In the mid-'70s, Hallman was one of the two principal singer-songwriters for Boulder, Colorado-based rock band Navarro. Navarro put out two albums on Capitol Records, Listen in 1977 (produced by Hallman) and Straight From the Heart in 1978.

While recording at Caribou Ranch in 1977, Carole King needed a backup band. Dan Fogelberg suggested Navarro and brought her to see them perform at The Stage Stop, in Rollinsville. Hallman had been the guitarist in Fogelberg's band as well. Although Navarro had broken up by the time King called, she asked Hallman if the band would like to back her for an album on Lou Adler's Ode Record label. That album was never released but Navarro reformed for that gig and followed up with three albums recorded with her for Capitol Records.

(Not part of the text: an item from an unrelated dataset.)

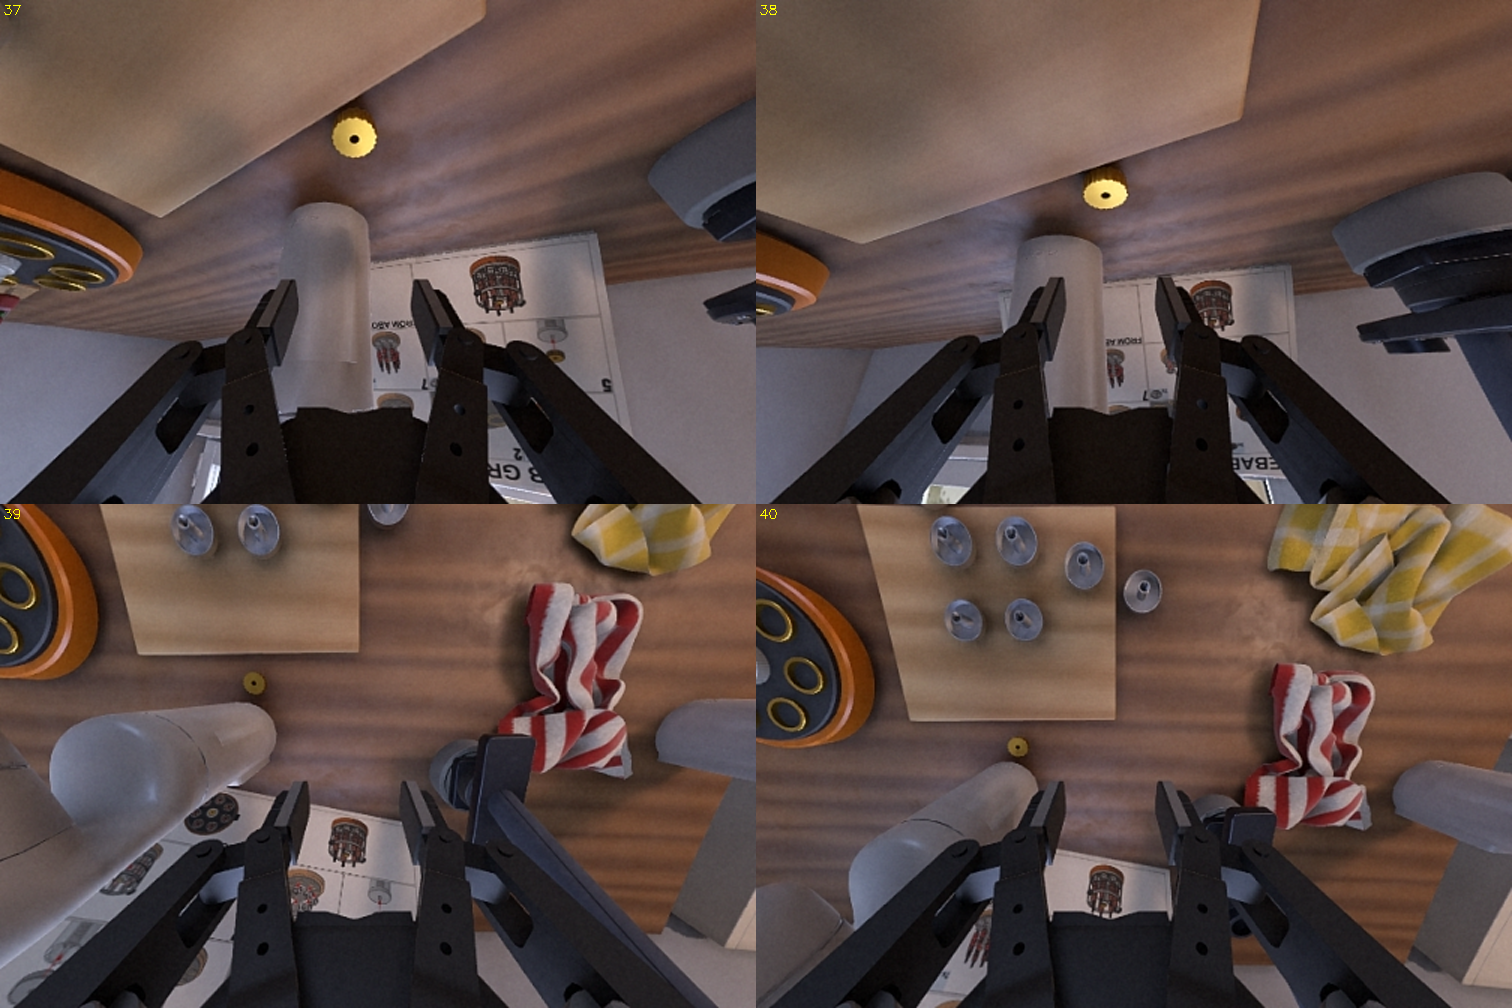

Navarro, and Hallman in particular, found a quick ally in King. She signed the group to her label and tapped them as her session band for Simple Things, which reached No. 17 on the Billboard pop album charts. Before long, Hallman was producing King's albums and performing in her band full-time.

Hallman relocated to Austin, Texas with King in 1980. He later opened The Congress House, one of the longest continually-operating recording studios in Austin. In 1990 and 1991, Hallman won Best Producer at the Austin Music Awards, held during the South By Southwest Music Conference.

In 1995, Ani DiFranco chose Hallman's Congress House to record her album Dilate. The song "Glass House," co-engineered by Hallman off of DiFranco's 1999 CD Little Plastic Castle was nominated for a Grammy in 1998 for Best Female Rock Vocalist.

Mark Hallman toured and recorded with Iain Matthews during the nineties. He produced five albums of the British Songwriter Sean Taylor.

A feature-length film, The Shopkeeper: A Documentary about Mark Hallman & the Music Business, produced by Rain Perry, was released in 2016.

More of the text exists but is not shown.